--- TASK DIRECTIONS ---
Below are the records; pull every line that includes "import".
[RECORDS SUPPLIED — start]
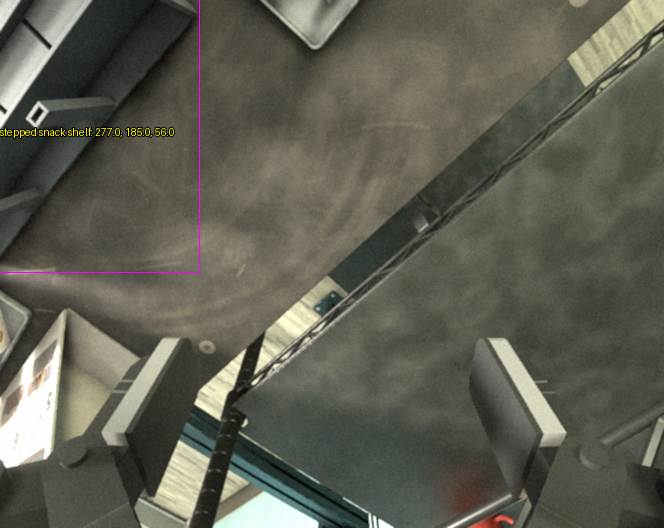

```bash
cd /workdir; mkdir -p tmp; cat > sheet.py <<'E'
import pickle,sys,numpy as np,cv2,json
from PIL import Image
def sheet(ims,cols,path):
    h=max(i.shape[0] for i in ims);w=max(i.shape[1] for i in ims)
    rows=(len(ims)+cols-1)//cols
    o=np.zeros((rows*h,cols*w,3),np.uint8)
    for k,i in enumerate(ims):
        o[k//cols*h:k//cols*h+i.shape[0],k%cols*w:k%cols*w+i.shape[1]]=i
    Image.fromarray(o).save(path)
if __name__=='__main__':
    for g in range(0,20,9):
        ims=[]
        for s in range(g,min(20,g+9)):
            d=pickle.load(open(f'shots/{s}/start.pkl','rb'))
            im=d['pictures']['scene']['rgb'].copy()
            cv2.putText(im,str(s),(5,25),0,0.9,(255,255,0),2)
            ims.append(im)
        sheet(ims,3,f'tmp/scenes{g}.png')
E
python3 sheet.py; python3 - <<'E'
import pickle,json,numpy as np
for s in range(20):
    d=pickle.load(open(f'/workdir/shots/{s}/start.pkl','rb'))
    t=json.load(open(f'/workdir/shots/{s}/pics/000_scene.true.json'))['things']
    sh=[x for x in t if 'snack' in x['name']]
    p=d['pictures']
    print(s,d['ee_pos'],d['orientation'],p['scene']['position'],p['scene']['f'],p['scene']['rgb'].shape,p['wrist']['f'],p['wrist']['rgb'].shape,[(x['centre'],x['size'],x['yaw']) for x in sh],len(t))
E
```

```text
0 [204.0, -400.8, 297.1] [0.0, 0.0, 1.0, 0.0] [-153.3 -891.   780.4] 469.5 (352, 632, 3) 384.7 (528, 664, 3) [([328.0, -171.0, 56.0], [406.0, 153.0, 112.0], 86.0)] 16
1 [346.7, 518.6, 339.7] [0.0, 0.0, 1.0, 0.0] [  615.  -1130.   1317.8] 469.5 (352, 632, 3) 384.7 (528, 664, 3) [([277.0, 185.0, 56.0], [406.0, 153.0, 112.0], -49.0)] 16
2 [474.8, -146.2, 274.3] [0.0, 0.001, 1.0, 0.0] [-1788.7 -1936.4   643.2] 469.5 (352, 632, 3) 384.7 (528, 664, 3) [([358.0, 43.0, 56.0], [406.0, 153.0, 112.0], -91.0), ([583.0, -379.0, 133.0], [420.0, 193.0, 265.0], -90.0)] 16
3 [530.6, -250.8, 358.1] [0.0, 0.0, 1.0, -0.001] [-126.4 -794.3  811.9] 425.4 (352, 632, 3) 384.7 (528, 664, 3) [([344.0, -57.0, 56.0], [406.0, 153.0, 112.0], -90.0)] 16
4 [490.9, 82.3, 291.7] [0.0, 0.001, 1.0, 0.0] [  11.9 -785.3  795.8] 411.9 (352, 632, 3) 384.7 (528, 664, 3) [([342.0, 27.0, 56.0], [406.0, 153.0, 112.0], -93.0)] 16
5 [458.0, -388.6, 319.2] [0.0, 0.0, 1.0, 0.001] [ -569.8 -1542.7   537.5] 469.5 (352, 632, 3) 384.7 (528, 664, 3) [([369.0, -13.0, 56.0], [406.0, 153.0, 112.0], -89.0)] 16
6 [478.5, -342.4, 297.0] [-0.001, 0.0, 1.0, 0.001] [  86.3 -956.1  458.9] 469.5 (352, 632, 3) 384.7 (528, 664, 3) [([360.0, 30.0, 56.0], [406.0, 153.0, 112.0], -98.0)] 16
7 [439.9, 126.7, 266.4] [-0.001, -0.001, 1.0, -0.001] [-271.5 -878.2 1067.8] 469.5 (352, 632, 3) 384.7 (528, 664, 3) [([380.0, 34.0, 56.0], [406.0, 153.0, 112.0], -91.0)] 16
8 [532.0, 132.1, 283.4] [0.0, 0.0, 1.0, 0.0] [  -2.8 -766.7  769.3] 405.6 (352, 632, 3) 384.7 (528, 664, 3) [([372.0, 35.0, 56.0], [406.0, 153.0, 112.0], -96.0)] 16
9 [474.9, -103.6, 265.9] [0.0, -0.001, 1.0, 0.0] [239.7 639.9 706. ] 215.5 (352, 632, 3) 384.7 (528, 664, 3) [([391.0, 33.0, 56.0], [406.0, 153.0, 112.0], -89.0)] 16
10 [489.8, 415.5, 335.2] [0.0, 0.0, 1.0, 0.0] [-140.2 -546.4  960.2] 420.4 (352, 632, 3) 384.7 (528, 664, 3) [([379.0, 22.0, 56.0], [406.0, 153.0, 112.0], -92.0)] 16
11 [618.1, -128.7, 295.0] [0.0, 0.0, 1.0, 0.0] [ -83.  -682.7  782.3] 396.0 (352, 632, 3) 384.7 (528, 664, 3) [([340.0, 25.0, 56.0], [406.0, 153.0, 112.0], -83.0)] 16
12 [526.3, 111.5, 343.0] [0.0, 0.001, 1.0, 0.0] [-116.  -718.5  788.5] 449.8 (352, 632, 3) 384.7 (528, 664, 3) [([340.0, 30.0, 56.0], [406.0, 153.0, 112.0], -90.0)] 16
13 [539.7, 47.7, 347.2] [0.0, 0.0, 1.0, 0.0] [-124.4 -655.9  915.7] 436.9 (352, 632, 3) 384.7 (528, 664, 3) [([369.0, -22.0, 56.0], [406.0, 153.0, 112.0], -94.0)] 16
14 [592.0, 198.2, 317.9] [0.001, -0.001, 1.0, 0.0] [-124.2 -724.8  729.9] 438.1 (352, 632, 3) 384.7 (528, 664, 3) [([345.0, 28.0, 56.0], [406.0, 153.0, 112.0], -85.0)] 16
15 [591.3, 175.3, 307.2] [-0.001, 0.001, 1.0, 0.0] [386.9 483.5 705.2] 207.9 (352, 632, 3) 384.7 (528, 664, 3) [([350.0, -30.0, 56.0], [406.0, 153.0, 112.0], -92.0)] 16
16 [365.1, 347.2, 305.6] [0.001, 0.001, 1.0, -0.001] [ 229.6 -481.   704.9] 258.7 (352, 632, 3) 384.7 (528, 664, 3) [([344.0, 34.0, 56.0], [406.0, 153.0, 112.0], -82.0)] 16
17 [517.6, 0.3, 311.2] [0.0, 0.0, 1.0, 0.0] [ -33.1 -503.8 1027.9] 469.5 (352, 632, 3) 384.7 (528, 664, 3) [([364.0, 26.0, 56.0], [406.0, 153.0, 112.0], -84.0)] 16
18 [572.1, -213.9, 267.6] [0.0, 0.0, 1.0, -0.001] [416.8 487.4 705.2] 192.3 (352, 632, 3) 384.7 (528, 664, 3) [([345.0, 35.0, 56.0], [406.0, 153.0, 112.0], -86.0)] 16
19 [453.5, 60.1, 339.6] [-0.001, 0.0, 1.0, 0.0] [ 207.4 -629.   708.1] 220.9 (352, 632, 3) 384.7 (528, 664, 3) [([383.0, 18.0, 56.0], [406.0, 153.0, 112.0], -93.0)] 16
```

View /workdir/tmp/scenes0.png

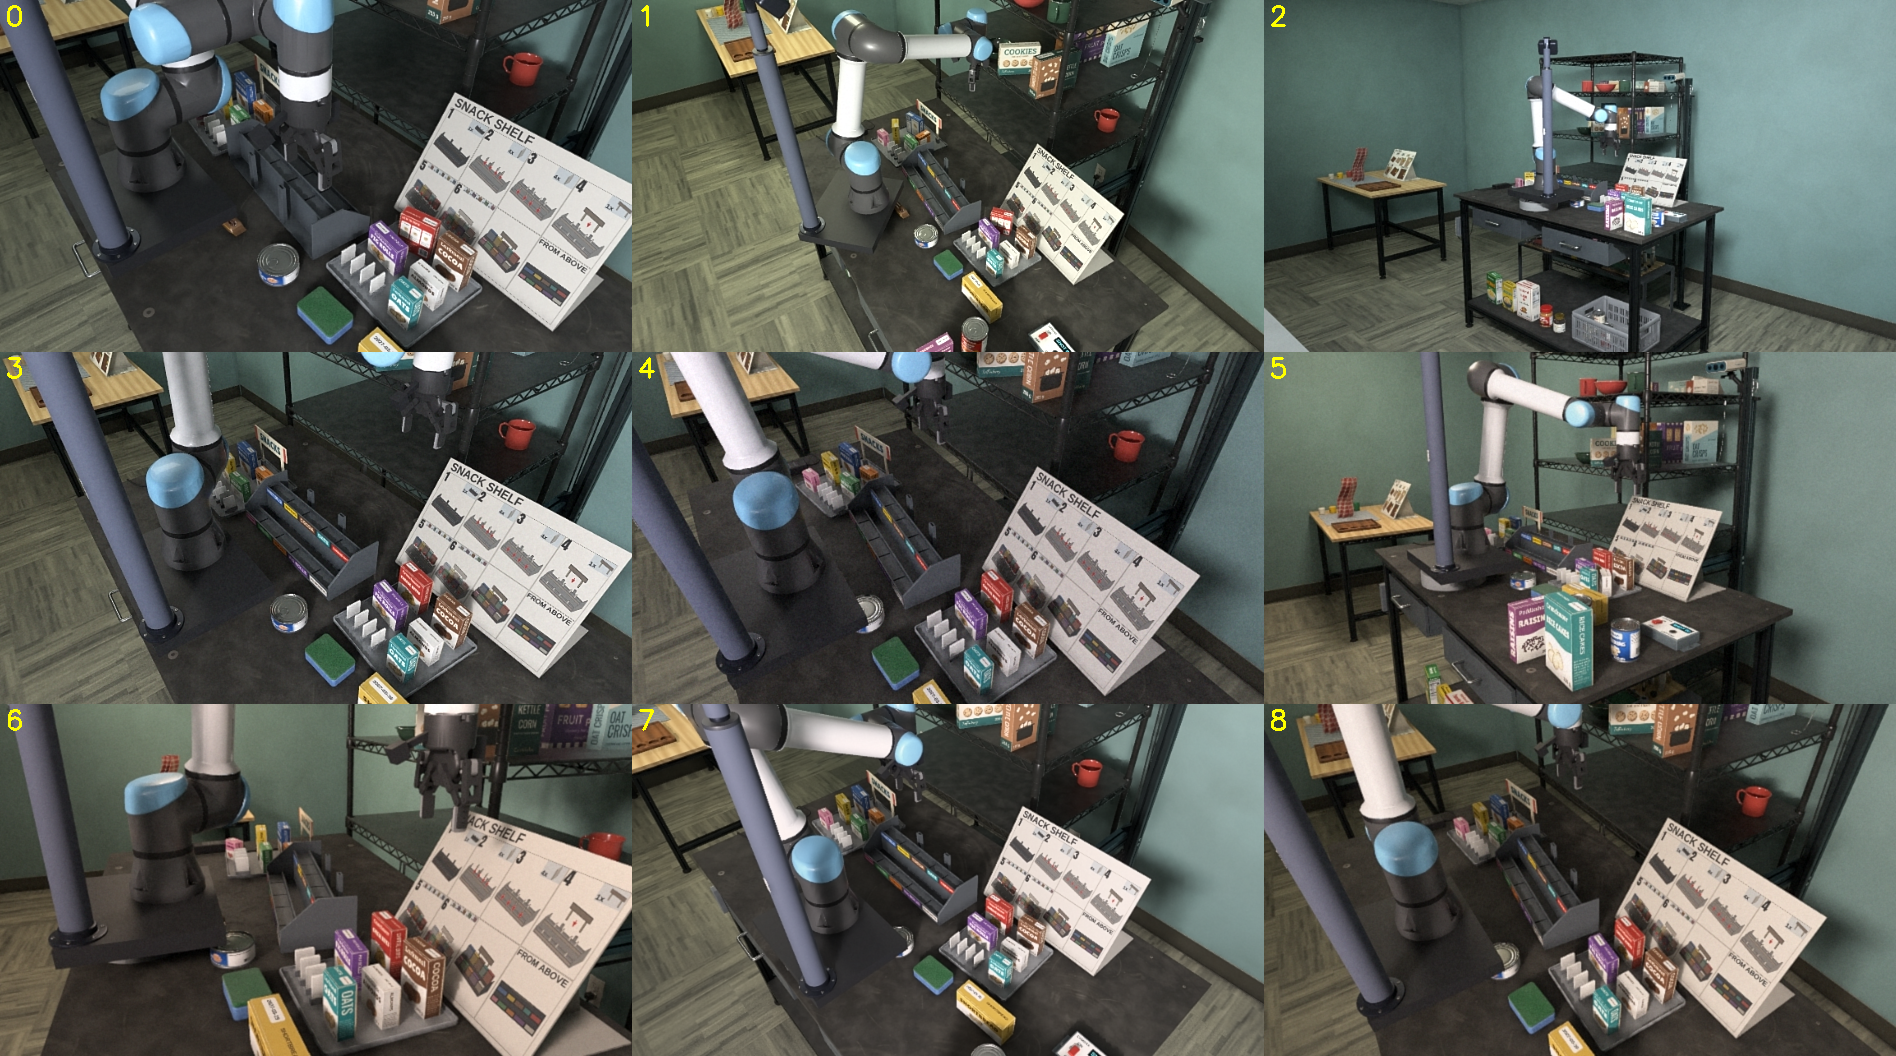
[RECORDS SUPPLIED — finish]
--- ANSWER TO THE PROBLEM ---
import pickle,sys,numpy as np,cv2,json
from PIL import Image
import pickle,json,numpy as np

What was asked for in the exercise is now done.